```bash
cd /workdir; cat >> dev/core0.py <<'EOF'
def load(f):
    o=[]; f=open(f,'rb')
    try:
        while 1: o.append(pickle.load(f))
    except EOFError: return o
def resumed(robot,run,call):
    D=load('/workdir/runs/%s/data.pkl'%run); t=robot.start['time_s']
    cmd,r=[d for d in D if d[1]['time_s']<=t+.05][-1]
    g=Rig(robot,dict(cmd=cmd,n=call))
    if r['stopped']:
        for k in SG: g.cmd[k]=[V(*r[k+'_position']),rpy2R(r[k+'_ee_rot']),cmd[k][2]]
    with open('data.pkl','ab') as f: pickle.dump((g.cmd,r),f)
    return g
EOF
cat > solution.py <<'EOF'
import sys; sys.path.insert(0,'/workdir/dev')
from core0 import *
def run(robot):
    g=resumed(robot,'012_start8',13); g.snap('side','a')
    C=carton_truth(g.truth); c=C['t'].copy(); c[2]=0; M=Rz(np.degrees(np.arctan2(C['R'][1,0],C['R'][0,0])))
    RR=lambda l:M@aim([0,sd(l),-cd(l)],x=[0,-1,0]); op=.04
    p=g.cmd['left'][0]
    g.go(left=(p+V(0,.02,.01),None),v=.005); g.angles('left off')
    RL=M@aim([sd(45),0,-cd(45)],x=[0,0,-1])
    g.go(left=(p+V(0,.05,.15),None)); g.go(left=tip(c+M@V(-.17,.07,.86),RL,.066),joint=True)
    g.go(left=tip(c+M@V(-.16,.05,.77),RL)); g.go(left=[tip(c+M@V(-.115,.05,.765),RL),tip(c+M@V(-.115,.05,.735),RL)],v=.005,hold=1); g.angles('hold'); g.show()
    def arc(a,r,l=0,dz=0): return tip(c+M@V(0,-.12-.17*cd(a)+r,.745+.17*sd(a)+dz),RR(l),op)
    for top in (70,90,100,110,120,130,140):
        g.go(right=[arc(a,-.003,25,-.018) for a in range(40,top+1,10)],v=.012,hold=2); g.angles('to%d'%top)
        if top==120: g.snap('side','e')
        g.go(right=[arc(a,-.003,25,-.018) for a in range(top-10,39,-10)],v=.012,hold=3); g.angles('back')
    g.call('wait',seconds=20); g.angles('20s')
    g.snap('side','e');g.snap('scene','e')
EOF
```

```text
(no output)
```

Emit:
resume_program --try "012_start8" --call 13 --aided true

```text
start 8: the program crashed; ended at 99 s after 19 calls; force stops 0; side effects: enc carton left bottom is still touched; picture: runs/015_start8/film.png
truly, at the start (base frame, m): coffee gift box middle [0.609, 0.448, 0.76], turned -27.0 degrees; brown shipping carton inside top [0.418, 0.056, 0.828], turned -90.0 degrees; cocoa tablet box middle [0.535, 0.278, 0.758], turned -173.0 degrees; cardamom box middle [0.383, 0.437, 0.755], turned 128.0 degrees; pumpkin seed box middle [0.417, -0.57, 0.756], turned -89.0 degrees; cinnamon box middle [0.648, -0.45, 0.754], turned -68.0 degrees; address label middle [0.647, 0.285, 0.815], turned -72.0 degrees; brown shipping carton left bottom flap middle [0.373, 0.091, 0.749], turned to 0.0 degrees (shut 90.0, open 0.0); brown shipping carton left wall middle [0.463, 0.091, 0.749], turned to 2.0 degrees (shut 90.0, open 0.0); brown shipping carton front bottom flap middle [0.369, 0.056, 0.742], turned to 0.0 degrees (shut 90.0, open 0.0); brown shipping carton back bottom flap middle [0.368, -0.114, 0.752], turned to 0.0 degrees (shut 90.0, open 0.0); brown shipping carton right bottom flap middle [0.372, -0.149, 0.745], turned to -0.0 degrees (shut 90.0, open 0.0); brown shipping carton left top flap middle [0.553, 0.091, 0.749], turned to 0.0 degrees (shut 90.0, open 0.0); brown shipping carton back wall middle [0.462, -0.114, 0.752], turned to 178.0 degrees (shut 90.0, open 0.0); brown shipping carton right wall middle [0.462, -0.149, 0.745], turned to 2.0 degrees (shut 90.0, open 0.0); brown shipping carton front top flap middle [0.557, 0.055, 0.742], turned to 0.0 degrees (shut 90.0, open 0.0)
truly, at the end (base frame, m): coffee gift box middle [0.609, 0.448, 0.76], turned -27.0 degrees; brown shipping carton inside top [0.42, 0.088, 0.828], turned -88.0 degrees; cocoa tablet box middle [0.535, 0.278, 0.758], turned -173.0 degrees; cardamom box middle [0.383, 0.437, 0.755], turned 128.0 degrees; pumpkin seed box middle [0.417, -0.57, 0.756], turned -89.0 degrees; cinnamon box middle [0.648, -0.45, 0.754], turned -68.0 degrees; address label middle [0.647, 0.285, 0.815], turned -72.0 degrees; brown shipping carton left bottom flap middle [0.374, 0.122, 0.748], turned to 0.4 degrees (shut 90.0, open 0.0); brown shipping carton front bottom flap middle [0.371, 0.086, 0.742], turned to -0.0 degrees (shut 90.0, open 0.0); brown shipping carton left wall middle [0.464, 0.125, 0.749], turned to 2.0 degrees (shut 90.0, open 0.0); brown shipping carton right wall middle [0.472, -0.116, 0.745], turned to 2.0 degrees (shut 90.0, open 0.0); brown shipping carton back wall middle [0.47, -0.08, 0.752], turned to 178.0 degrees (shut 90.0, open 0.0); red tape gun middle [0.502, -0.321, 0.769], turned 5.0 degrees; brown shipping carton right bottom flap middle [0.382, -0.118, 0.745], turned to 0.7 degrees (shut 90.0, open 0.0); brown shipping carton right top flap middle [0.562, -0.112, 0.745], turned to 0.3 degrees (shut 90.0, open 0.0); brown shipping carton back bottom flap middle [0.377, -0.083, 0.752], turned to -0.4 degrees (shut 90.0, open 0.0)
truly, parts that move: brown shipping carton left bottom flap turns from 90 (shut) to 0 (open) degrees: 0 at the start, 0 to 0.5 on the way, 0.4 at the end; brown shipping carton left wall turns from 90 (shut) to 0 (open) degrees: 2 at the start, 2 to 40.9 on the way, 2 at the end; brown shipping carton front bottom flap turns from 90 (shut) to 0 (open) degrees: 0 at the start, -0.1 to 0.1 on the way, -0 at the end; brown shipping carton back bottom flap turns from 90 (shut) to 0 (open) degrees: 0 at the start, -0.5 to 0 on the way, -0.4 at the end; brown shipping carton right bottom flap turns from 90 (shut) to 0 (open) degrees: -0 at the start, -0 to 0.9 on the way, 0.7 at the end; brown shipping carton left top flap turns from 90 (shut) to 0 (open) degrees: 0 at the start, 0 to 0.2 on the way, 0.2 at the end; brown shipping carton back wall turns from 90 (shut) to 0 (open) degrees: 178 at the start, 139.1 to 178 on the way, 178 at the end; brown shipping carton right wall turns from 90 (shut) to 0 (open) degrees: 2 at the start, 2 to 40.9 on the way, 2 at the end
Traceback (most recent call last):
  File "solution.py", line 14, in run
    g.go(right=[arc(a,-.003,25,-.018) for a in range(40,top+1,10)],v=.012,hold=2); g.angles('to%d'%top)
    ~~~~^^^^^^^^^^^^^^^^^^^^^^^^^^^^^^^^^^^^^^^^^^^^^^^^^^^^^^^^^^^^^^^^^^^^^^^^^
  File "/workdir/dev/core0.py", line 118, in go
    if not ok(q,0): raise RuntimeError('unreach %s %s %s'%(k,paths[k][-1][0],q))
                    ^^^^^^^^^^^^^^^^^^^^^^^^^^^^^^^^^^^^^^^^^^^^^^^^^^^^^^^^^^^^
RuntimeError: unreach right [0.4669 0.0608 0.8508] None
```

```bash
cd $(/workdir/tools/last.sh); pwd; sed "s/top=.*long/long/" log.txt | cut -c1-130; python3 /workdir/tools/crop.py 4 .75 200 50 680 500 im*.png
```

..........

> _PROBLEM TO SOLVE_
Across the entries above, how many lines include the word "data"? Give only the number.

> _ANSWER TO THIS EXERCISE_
2